The Tax Cuts and Jobs Act of 2017, the largest tax code overhaul since 1986, was signed just 42 days after it was introduced and did not garner one Democratic vote. Bipartisan politics seems to be a thing of the past. Big hair and over-produced music isn’t the only thing we left back in the 1980s.
This political atmosphere will not come as breaking news to anyone who has followed the goings on in our nation’s capital as the federal government cranks back up after its second shutdown in a month’s time. Normally, I choose to ignore politics for more rewarding pastimes such as reading, playing with my kids or watching baseball, but I was compelled to pay attention when the pundits started talking taxes in late 2017.

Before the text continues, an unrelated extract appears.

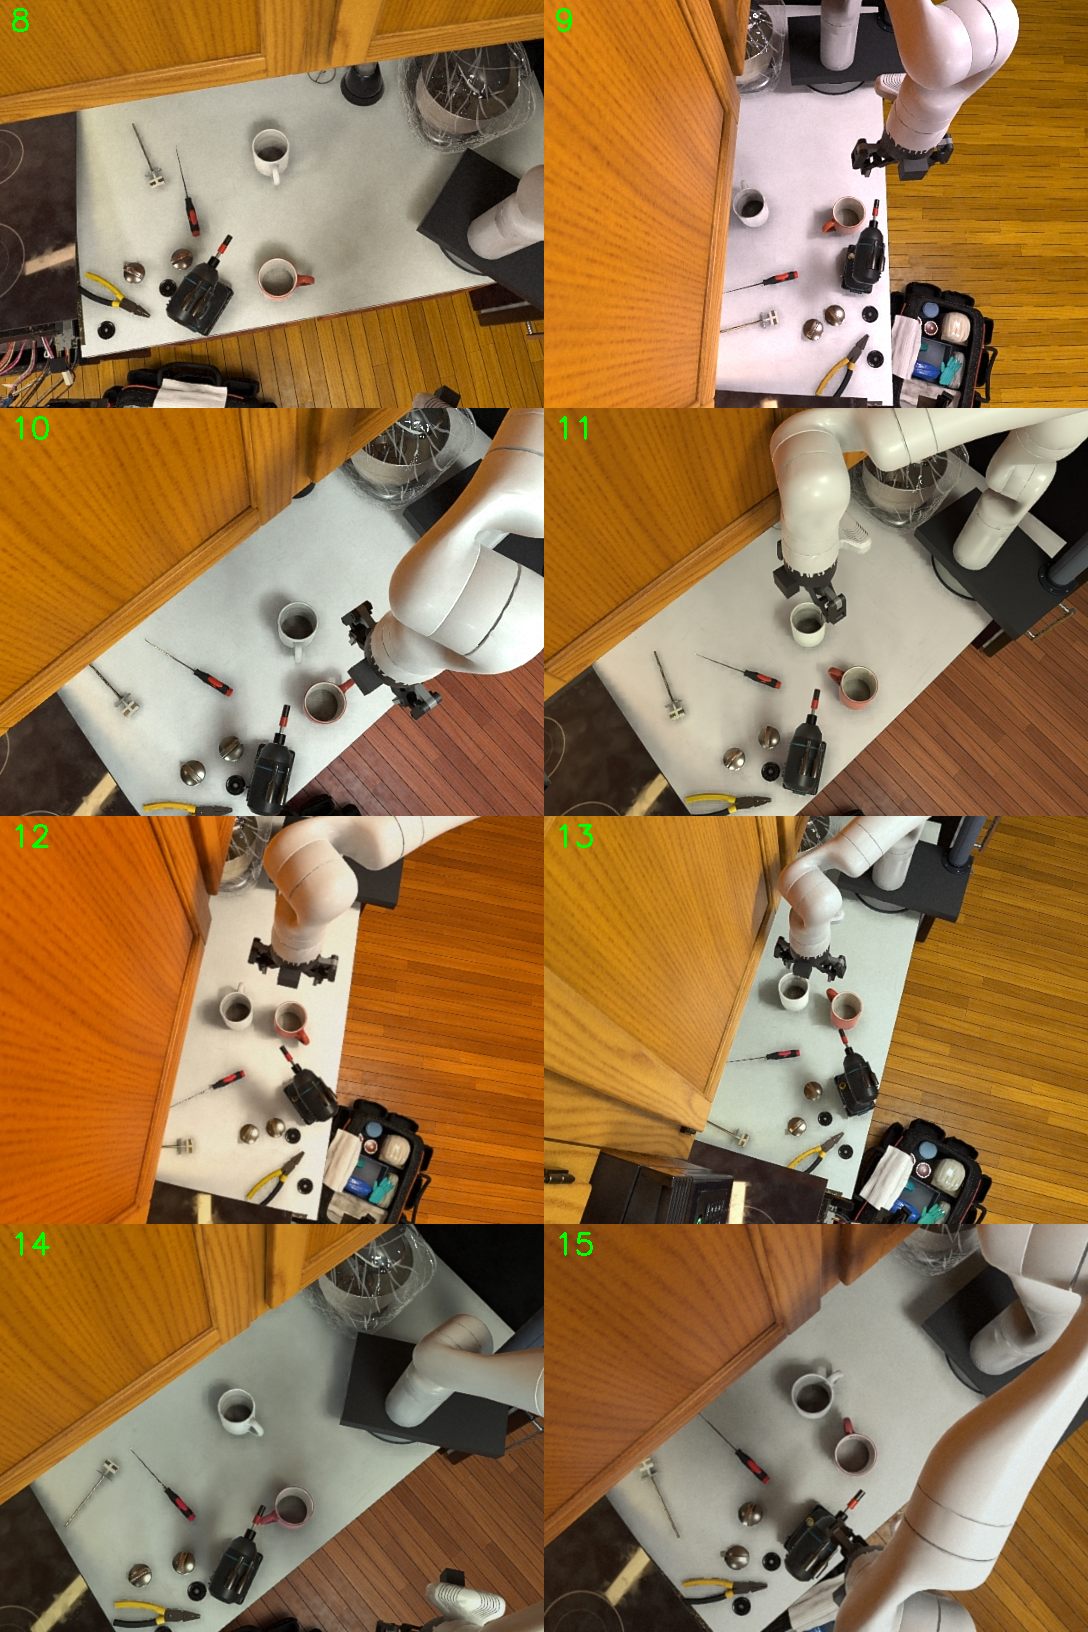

To fully understand this expansive new law, we must first examine the politics behind it. When John McCain gave the thumbs down to the Obamacare repeal bill on July 28, the GOP became desperate for a political victory to close 2017. Midterms loomed in 2018 and the party in control of both houses of Congress and the Presidency needed something to show for its time spent in power. Tax reform proved to be the winning issue.
Republicans made the decision to pursue this landmark legislation through something called the budget reconciliation process. This very mundane sounding exercise is only important to us for two reasons: 1) It sets a hard ceiling on the amount of deficit increase allowed over a ten year period – a limitation known as the Byrd Rule – and 2) allows for Senate passage with a simple majority and no filibuster that may accompany normal legislation. In today’s world, the difference between 51 and 60 votes in the Senate is an often unbridgeable gap.

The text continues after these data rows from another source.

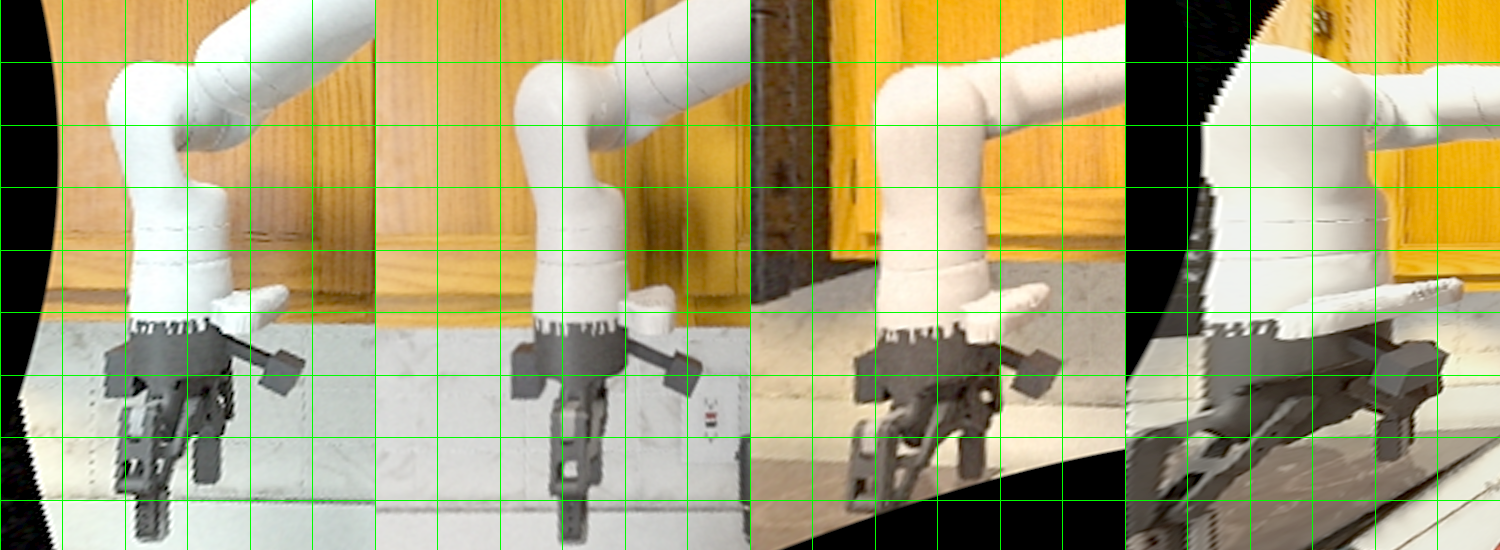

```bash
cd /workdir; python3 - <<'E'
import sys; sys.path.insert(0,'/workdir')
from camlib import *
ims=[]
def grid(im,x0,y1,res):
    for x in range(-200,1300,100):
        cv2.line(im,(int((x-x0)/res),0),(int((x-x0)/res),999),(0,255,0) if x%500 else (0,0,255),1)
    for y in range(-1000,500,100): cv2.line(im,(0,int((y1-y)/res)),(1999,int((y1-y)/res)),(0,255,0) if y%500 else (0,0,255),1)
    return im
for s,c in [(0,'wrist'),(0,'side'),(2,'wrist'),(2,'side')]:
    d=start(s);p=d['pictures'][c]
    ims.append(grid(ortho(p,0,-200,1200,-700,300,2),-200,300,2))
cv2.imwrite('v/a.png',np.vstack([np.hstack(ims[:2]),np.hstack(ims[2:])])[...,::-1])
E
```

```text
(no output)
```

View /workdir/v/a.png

The Senate set this 10-year ceiling at $1.5 trillion in October. At that point, Congress and the President had to agree on their tax priorities to fit into the space they created, and by Christmas, they were able to do so using a combination of tax cuts and eliminations of deductions that eventually netted to $1.456 trillion.
For example, the individual and corporate rate cuts cost the Treasury almost $2.6 trillion, but the $10,000 cap on the state and local tax deduction and the elimination of personal exemptions saved it $1.9 trillion, and 115 or so law changes later, the tax sausage was made.
Another little Byrd Rule nugget is that Congress made most of the corporate changes permanent and most of the individual changes temporary. Without further congressional action, we return to the old individual tax system after 2025. Republicans are betting that future Congresses won’t have the stomach to let taxes go up on 2026 1040s. This looks to be a pretty good bet, considering most of the Bush era tax cuts were originally set to expire in 2012 but were still in effect in 2017.
The long-term political ramifications are yet to be determined. Will the economic impact and higher paychecks outweigh the deficit hit in the minds of voters? Will Democrats, shut out of the process, succeed in attacking this legislation on the campaign trail as Republicans did after being shut out during the Obamacare vote in 2010? Most importantly, will baseball finally get going? Midterms are now just around the corner.